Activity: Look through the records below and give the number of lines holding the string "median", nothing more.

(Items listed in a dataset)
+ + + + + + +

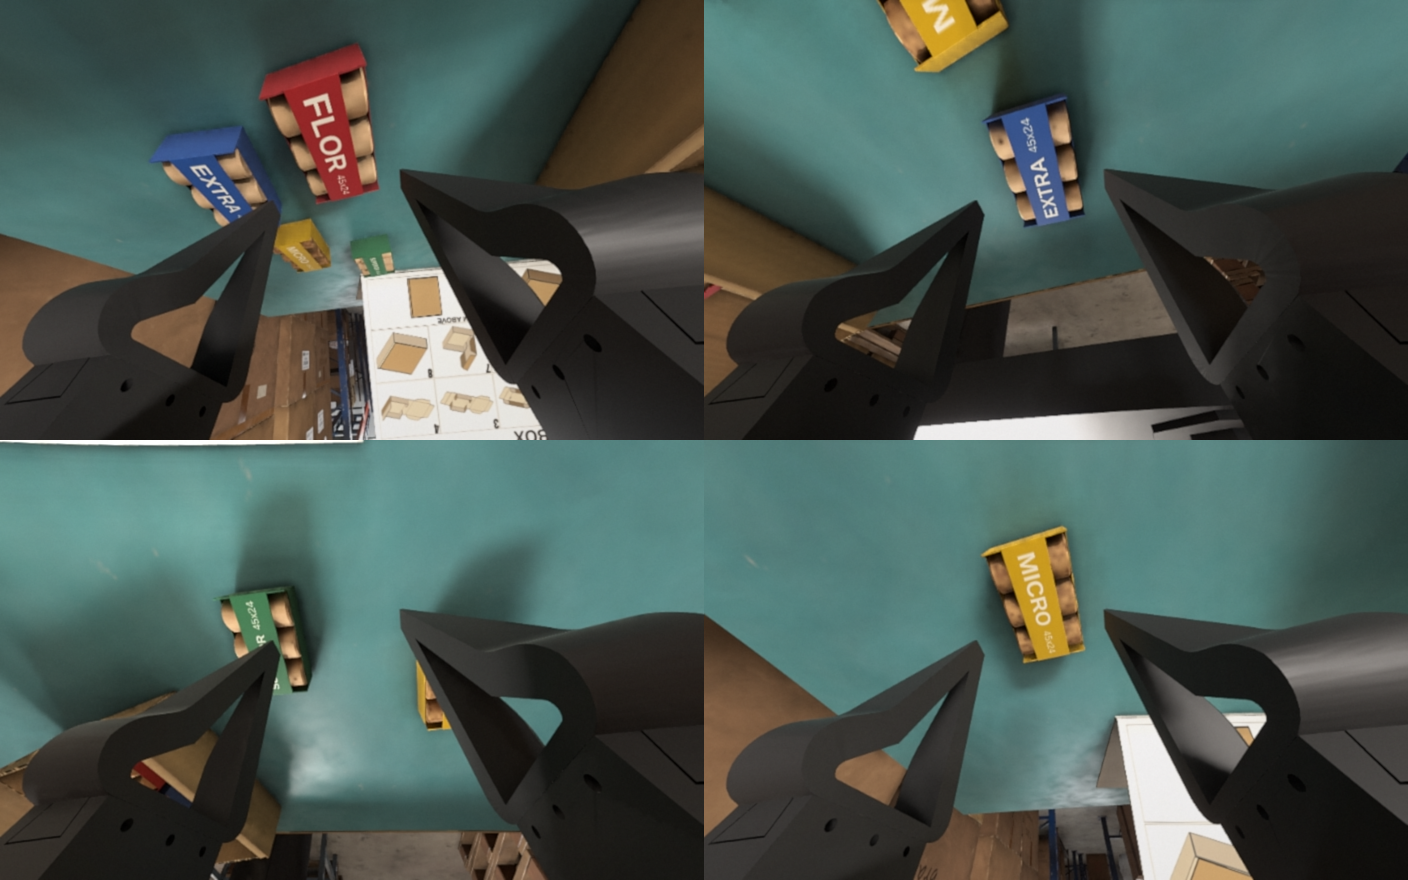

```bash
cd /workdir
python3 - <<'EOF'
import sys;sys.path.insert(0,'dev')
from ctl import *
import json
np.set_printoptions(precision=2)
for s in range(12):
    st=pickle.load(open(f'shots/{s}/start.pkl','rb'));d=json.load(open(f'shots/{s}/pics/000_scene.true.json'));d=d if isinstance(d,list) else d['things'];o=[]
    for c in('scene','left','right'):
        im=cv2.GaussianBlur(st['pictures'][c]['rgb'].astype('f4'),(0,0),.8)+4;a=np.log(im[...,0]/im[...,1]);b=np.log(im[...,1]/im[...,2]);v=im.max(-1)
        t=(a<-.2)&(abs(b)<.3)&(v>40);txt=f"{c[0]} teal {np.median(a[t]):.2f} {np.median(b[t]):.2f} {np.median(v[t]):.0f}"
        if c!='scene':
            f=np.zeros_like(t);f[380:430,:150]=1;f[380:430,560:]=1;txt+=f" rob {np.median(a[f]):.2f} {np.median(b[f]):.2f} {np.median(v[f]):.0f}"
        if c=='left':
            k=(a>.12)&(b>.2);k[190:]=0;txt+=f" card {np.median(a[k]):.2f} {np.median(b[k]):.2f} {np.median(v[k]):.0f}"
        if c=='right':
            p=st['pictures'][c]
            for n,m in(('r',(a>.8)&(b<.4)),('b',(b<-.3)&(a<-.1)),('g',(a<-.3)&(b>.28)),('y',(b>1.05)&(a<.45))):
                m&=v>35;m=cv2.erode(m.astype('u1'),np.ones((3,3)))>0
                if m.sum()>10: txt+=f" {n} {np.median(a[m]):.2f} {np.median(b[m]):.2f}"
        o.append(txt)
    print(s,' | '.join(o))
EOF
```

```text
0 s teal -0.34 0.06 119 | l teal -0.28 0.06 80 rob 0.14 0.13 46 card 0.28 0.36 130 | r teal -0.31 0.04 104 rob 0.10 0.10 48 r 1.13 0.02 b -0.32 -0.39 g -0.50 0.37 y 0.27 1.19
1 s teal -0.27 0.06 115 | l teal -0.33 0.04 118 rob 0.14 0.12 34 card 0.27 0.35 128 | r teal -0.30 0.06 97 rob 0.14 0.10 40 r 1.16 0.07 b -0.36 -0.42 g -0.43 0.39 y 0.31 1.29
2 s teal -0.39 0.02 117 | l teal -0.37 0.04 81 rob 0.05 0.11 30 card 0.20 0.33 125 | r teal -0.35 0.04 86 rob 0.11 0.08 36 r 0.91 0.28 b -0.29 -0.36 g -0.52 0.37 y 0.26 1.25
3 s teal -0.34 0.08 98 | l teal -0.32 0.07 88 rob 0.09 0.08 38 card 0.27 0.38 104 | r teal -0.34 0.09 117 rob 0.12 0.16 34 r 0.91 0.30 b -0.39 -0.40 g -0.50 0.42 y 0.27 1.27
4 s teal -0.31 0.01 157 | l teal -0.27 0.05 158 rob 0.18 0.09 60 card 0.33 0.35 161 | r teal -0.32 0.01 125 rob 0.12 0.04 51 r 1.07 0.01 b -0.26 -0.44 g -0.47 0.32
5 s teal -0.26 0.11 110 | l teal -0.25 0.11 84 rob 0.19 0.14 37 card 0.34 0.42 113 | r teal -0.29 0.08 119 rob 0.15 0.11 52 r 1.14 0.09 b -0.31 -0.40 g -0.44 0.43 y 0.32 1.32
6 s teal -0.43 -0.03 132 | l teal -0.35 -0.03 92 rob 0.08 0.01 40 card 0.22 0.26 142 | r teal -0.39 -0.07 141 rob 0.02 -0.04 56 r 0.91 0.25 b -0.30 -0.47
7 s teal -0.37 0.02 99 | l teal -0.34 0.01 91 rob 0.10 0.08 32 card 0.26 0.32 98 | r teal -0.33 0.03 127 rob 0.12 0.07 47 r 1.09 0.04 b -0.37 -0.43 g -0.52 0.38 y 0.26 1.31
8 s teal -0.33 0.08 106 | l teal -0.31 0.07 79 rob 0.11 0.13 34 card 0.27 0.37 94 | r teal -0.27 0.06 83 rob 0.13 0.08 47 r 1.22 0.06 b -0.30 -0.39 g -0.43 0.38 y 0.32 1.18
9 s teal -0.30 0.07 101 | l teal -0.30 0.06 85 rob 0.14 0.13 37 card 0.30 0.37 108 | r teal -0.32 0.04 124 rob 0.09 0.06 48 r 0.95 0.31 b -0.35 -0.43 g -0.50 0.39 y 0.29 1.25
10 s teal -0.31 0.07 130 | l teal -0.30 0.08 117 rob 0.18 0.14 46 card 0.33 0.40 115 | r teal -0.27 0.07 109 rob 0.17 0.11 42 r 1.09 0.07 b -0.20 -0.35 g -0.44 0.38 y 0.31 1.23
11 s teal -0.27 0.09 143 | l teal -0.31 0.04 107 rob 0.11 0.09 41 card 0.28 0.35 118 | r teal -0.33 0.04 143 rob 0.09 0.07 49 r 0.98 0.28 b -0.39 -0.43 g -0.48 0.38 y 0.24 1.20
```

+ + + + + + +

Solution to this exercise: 4